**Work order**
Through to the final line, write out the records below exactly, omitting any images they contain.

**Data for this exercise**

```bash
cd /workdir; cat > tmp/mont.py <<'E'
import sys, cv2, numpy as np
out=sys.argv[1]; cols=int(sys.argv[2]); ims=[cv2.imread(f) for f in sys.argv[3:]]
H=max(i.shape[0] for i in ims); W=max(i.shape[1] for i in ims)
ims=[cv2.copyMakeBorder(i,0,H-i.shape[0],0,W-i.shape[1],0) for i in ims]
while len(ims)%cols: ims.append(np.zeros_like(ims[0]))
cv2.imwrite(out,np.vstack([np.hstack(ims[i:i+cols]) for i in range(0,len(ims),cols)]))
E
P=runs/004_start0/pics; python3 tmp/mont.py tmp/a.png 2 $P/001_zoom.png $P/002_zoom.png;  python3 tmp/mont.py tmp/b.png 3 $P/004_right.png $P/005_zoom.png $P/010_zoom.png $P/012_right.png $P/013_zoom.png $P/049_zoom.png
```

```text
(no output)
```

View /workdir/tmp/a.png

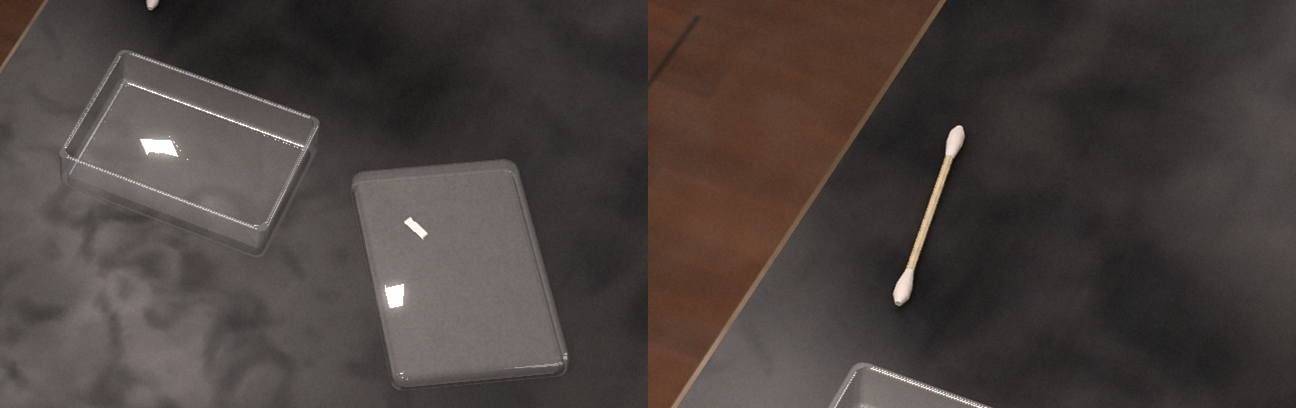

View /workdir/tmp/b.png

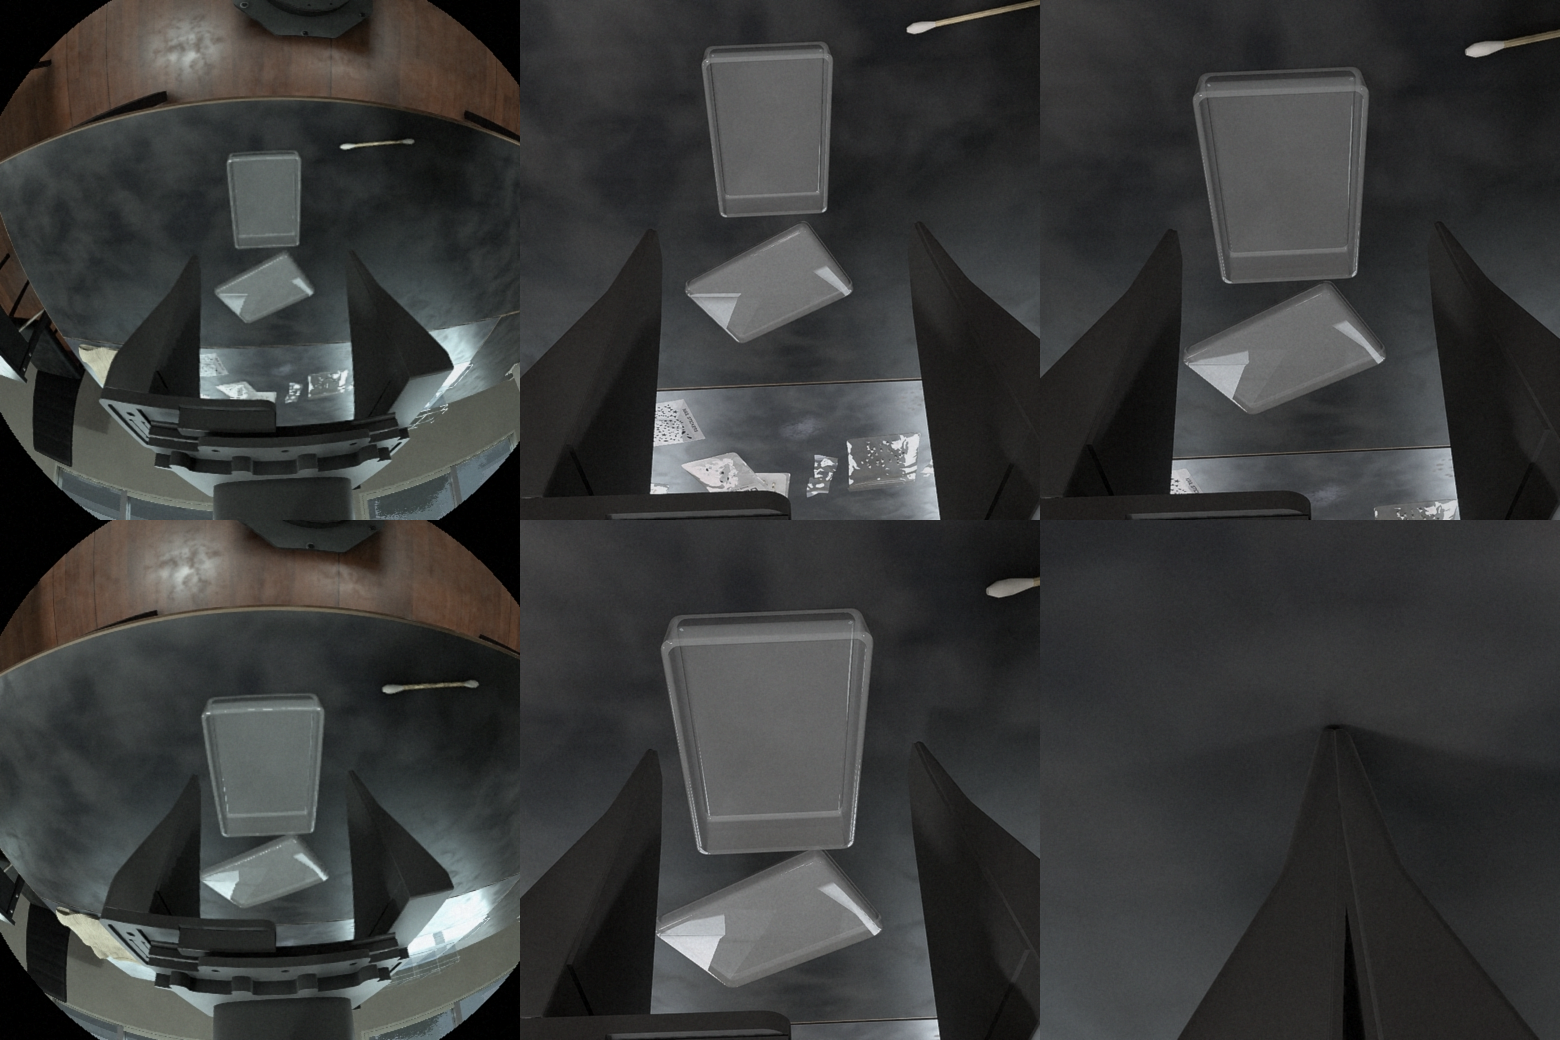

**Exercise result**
```bash
cd /workdir; cat > tmp/mont.py <<'E'
import sys, cv2, numpy as np
out=sys.argv[1]; cols=int(sys.argv[2]); ims=[cv2.imread(f) for f in sys.argv[3:]]
H=max(i.shape[0] for i in ims); W=max(i.shape[1] for i in ims)
ims=[cv2.copyMakeBorder(i,0,H-i.shape[0],0,W-i.shape[1],0) for i in ims]
while len(ims)%cols: ims.append(np.zeros_like(ims[0]))
cv2.imwrite(out,np.vstack([np.hstack(ims[i:i+cols]) for i in range(0,len(ims),cols)]))
E
P=runs/004_start0/pics; python3 tmp/mont.py tmp/a.png 2 $P/001_zoom.png $P/002_zoom.png;  python3 tmp/mont.py tmp/b.png 3 $P/004_right.png $P/005_zoom.png $P/010_zoom.png $P/012_right.png $P/013_zoom.png $P/049_zoom.png
```

```text
(no output)
```

View /workdir/tmp/a.png


View /workdir/tmp/b.png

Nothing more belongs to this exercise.